Opinión

Sobremesa

Al parecer, ya no existe ese buen hábito de conversar luego del almuerzo o de la cena, mientras se bebe un bajativo o un agua de hierbas digestivas.

Al parecer, ya no existe ese buen hábito de conversar luego del almuerzo o de la cena, mientras se bebe un bajativo o un agua de hierbas digestivas.

A menudo recuerdo ese espacio, difuminado en un tiempo remoto, cuando Cándido gallego extraía de la biblioteca hogareña un libro lleno de marcadores y anotaciones manuscritas. Podía ser un tomo de las obras completas de Ortega y Gasset, o la antigua edición de El Ingenioso Hidalgo Don Quijote de la Mancha, ilustrada por Doré, o Sempre en Galiza, de Alfonso Castelao, para renovar el rito en las manos y en la voz clara y precisa de mamá Fresia.

Y luego, con un gesto de exhortación, nos invitaba a opinar sobre lo leído, guiándonos en aquellas interpretaciones espontáneas y poco doctas, con tono paternal y persuasivo, para que fuésemos adentrándonos en el mundo de las palabras, donde íbamos a ser ávidos lectores, para siempre, porque el “vicio impune” no se abandona jamás cuando has descubierto el júbilo tembloroso del lenguaje.

Hoy recuerdo una de esas lecturas, de preferencia, sabatinas o dominicales, referida a ese extraordinario alter ego o heterónimo de Antonio Machado… Sí, hablo de Juan de Mairena, esa especie de maestro de escuela, poeta y filósofo de la razón contemplativa, de sutil penetración psicológica y fino humor, mediante el cual el gran poeta sevillano se reía de sí mismo y de las miserias del mundo... Quizá la traigo a colación porque entonces me sentía ya poeta o soñaba con serlo en ese amplísimo futuro exento por completo de la conciencia de la decrepitud.

Todas las artes aspiran a productos permanentes, en realidad, a frutos intemporales. Las llamadas artes del tiempo, como la música y la poesía, no son excepción. El poeta pretende, en efecto, que su obra trascienda de los momentos psíquicos en que es producida. Pero no olvidemos que, precisamente, es el tiempo (el tiempo vital del poeta con su propia vibración) lo que el poeta pretende intemporalizar, digámoslo con toda pompa: eternizar. El poema que no tenga muy marcado el acento temporal estará más cerca de la lógica que de la lírica.

Todos los medios de que se vale el poeta: cantidad, medida, acentuación, pausas, rimas, las imágenes mismas, por su enunciación en serie, son elementos temporales… Pero una intensa y profunda impresión del tiempo sólo nos la dan muy contados poetas.
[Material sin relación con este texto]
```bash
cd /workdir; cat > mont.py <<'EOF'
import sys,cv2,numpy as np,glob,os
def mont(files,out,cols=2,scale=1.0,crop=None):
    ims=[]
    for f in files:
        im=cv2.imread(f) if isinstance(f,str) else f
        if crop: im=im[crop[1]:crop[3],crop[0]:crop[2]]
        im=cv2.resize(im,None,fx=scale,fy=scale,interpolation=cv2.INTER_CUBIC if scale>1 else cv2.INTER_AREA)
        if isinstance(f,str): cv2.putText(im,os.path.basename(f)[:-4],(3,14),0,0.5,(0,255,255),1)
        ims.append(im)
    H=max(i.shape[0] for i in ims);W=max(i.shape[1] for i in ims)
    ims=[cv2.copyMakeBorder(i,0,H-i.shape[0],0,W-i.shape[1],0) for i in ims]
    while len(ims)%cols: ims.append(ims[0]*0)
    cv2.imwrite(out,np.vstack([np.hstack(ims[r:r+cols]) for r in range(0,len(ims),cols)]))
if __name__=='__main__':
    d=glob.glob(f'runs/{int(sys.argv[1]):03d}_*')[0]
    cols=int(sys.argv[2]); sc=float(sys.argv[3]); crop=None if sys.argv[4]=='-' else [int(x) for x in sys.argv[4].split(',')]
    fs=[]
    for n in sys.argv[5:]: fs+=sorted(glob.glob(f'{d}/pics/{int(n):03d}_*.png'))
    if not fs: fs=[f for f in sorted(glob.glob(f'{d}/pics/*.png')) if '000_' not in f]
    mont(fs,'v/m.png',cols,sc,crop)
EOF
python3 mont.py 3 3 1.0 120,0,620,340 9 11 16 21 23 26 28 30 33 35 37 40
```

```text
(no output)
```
En España, por ejemplo, la encontramos en Jorge Manrique, en el Romancero, en Bécquer, rara vez en nuestros poetas del siglo de oro.

¿Qué se hicieron las damas,

sus tocados, sus vestidos,

sus olores?

¿Qué se hicieron las llamas

de los fuegos encendidos

de amadores?

Es el tópico del ubi sunt –decía mamá Fresia- antes que nosotros abriésemos la boca.

-¿Y qué es eso? –preguntaba yo, anhelante...

-La nostalgia del tiempo fugitivo, el dolor de lo que hemos extraviado y que sólo la memoria será capaz de recuperar desde las cenizas –agregaba mi madre.

Yo no sabía entonces lo que es la ceniza del olvido ni la fugacidad del tiempo ni aquello que dijera Borges: “Los únicos paraísos que existen son los paraíso perdidos”… Ni tampoco podía consolarme el verso de Álvaro Cunqueiro: “Procuren un lonxe e un ningures os camiños onde morrer” (“Procuren la vaga lejanía del no ser los caminos que llevan a la muerte”)…

Pero ya estaban en nosotros, tañendo desde la noche de los tiempos, esas sílabas que se vuelven campanas en la soledad, escuchadas sonar a lo lejos, convocándonos a la dulce eucaristía del lenguaje, hecha ahora callada sobremesa.